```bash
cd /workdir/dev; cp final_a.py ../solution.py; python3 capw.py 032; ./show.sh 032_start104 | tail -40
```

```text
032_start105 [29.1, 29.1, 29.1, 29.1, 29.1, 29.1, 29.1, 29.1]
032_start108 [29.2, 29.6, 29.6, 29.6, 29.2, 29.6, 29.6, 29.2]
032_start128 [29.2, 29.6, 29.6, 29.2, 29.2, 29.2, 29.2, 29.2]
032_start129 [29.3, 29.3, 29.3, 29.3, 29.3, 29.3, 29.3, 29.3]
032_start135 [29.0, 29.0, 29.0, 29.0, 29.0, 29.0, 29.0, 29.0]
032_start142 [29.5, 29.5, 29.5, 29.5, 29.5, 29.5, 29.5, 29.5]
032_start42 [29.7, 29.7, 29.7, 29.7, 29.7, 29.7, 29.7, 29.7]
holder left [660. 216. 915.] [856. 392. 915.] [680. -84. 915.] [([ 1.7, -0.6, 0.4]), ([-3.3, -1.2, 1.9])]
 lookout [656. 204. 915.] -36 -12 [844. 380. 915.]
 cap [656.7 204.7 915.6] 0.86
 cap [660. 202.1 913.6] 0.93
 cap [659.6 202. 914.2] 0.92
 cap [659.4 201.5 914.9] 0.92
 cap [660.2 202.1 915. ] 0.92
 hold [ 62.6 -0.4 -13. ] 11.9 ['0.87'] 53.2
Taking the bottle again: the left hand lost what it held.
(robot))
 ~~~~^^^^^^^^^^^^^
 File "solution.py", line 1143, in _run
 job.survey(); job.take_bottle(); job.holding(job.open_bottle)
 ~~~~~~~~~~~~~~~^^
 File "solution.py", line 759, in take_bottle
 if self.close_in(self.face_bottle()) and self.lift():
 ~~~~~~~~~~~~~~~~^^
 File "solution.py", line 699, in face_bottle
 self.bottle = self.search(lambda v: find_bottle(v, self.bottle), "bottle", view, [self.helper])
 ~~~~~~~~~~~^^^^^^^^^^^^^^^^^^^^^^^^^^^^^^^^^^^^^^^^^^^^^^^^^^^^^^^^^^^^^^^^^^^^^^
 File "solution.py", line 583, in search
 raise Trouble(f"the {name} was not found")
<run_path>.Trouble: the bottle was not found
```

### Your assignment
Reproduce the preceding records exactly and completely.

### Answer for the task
```bash
cd /workdir/dev; cp final_a.py ../solution.py; python3 capw.py 032; ./show.sh 032_start104 | tail -40
```

```text
032_start105 [29.1, 29.1, 29.1, 29.1, 29.1, 29.1, 29.1, 29.1]
032_start108 [29.2, 29.6, 29.6, 29.6, 29.2, 29.6, 29.6, 29.2]
032_start128 [29.2, 29.6, 29.6, 29.2, 29.2, 29.2, 29.2, 29.2]
032_start129 [29.3, 29.3, 29.3, 29.3, 29.3, 29.3, 29.3, 29.3]
032_start135 [29.0, 29.0, 29.0, 29.0, 29.0, 29.0, 29.0, 29.0]
032_start142 [29.5, 29.5, 29.5, 29.5, 29.5, 29.5, 29.5, 29.5]
032_start42 [29.7, 29.7, 29.7, 29.7, 29.7, 29.7, 29.7, 29.7]
holder left [660. 216. 915.] [856. 392. 915.] [680. -84. 915.] [([ 1.7, -0.6, 0.4]), ([-3.3, -1.2, 1.9])]
 lookout [656. 204. 915.] -36 -12 [844. 380. 915.]
 cap [656.7 204.7 915.6] 0.86
 cap [660. 202.1 913.6] 0.93
 cap [659.6 202. 914.2] 0.92
 cap [659.4 201.5 914.9] 0.92
 cap [660.2 202.1 915. ] 0.92
 hold [ 62.6 -0.4 -13. ] 11.9 ['0.87'] 53.2
Taking the bottle again: the left hand lost what it held.
(robot))
 ~~~~^^^^^^^^^^^^^
 File "solution.py", line 1143, in _run
 job.survey(); job.take_bottle(); job.holding(job.open_bottle)
 ~~~~~~~~~~~~~~~^^
 File "solution.py", line 759, in take_bottle
 if self.close_in(self.face_bottle()) and self.lift():
 ~~~~~~~~~~~~~~~~^^
 File "solution.py", line 699, in face_bottle
 self.bottle = self.search(lambda v: find_bottle(v, self.bottle), "bottle", view, [self.helper])
 ~~~~~~~~~~~^^^^^^^^^^^^^^^^^^^^^^^^^^^^^^^^^^^^^^^^^^^^^^^^^^^^^^^^^^^^^^^^^^^^^^
 File "solution.py", line 583, in search
 raise Trouble(f"the {name} was not found")
<run_path>.Trouble: the bottle was not found
```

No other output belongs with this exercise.